Activision Blizzard has laid off at least a dozen Raven Software contractors who test games for quality assurance as part of a studio restructuring. More contractors will be informed over the next few days if they have been laid off too, current employees told The Washington Post.

Raven Software, an Activision Blizzard-owned studio that produces games like “Call of Duty: Black Ops Cold War” and “Call of Duty: Warzone,” is meeting with contractors from Friday, Dec. 3 to Dec. 8 to tell them if they are being promoted or terminated on Jan. 28, employees said. About a third of the studio’s quality assurance testers have been informed they are laid off so far.

Workers that are promoted to full-time will receive $1.50 per hour raises, moving to an hourly rate of $18.50. They’ll also receive more benefits and bonuses, employees said they were told.

So, you worked on a video game. You might not appear in the credits.

“I feel hurt and betrayed," said one Raven Software contractor who was informed on Friday he had been laid off. He and other Raven Software contractors spoke with The Post on the condition of anonymity, stating a desire to continue work in the video game industry. “The majority of individuals who have had their meetings were fired. ... Everyone was told, ‘You did nothing wrong,’ after being given the bad news."

Evan Avillanoza, another Raven QA tester, was told on Friday they were laid off and said their project lead had been kept in the dark about the layoffs. Activision Blizzard did not immediately respond to comment.

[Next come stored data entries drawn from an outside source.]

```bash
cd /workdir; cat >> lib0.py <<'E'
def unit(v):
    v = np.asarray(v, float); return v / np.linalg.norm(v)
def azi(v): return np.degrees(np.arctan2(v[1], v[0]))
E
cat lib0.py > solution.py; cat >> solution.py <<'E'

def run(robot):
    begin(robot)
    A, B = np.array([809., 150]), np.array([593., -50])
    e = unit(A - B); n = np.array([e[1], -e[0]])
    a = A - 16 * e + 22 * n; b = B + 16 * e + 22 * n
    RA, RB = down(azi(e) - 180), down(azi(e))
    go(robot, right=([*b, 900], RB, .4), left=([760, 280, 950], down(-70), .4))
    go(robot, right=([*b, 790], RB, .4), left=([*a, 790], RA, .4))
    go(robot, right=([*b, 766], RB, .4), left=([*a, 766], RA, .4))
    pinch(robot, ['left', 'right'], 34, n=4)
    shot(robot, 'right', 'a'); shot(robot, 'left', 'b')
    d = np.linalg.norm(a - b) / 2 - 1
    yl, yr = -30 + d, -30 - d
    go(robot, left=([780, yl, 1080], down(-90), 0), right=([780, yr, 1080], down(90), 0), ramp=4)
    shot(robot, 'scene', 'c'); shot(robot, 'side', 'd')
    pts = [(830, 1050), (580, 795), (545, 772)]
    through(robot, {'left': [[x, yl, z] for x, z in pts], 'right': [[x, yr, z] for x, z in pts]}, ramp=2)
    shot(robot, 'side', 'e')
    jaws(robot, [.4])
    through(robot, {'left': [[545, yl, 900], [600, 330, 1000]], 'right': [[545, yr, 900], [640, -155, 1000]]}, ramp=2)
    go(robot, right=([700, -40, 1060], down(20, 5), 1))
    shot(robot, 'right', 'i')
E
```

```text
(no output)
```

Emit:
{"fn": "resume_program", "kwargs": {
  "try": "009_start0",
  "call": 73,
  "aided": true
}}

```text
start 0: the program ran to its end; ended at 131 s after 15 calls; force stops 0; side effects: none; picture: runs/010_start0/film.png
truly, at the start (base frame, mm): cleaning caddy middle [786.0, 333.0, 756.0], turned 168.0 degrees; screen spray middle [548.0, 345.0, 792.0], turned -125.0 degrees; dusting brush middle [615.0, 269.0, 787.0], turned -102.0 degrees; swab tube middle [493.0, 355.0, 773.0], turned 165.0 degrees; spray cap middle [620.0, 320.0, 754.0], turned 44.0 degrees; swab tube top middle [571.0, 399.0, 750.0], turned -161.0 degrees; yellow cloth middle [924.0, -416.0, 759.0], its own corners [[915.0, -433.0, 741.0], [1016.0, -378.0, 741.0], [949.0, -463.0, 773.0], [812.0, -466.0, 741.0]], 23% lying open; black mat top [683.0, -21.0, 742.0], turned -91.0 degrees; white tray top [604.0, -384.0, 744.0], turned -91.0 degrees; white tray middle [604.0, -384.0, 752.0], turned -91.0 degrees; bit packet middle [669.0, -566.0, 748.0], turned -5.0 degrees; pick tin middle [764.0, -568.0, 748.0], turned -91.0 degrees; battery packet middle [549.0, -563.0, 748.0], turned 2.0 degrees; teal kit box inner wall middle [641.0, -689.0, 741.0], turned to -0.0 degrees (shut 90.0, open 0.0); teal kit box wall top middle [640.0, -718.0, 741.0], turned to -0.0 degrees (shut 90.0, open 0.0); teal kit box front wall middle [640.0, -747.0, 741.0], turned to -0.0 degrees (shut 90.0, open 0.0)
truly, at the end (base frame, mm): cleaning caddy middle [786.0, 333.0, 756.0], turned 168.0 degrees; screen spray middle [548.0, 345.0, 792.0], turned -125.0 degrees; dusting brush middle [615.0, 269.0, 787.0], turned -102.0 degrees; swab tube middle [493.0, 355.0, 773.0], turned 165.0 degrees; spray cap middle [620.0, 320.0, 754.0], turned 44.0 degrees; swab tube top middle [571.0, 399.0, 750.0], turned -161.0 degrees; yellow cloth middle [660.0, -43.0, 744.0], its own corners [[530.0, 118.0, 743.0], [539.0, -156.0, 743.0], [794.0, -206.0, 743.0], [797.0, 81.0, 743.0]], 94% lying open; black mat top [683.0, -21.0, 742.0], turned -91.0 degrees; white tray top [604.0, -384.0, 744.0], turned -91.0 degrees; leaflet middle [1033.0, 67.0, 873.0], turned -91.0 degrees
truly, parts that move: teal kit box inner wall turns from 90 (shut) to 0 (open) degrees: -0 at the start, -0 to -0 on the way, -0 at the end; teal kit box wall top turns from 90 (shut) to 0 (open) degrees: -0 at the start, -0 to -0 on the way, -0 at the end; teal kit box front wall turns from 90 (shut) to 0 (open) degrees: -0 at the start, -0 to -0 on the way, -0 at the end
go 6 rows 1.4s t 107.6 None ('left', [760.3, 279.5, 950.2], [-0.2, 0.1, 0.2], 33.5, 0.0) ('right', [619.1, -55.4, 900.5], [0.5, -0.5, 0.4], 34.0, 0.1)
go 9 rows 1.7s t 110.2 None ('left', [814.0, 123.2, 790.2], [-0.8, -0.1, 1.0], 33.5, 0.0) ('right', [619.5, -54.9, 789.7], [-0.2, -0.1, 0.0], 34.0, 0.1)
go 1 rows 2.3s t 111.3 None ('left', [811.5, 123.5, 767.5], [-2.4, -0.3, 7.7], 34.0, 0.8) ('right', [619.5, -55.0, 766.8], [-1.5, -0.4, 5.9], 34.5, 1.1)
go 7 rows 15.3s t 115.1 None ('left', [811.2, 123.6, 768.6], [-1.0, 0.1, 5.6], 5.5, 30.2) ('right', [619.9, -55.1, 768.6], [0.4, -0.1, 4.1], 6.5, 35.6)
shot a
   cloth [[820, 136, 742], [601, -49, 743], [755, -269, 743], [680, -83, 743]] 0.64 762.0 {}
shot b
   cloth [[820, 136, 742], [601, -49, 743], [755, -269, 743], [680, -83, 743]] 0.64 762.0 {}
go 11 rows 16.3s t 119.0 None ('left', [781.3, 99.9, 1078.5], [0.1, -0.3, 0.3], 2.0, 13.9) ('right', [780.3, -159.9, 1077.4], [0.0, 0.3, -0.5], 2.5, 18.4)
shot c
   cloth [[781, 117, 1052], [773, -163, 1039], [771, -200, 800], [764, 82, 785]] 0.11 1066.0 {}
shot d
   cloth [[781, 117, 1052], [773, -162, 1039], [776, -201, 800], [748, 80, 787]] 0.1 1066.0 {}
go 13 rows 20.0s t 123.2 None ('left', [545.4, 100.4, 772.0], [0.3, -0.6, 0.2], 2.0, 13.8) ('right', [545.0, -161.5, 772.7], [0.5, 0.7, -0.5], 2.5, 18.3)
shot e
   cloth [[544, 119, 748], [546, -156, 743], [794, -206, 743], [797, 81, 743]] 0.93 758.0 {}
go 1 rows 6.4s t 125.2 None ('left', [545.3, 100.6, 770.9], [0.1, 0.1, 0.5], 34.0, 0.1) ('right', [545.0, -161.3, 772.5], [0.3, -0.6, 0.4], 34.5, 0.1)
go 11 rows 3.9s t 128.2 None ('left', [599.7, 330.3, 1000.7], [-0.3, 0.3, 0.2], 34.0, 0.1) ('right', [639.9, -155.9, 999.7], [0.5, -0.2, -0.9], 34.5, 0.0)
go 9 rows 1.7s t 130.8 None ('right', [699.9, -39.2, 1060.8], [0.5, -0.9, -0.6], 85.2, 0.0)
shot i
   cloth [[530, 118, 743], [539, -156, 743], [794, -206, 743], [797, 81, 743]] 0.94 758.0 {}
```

“Our team is destroyed and absolutely no one is going to want to work even if they got promoted," Avillanoza said before. "I was looking to leave because of the reputation Activision has had lately and I don’t want to support the company any longer. ... It’s an embarrassment working for Activision, in my opinion.”

Activision Blizzard made over $2 billion in revenue within three months, it said in a November earnings call. The company has recently been under fire on several fronts however, initially stemming from a gender discrimination and harassment lawsuit filed by California’s Department of Fair Employment and Housing. Its CEO, Bobby Kotick, was the subject of a recent Wall Street Journal report that stated he knew about sexual misconduct claims at the video game company but failed to inform its board of directors.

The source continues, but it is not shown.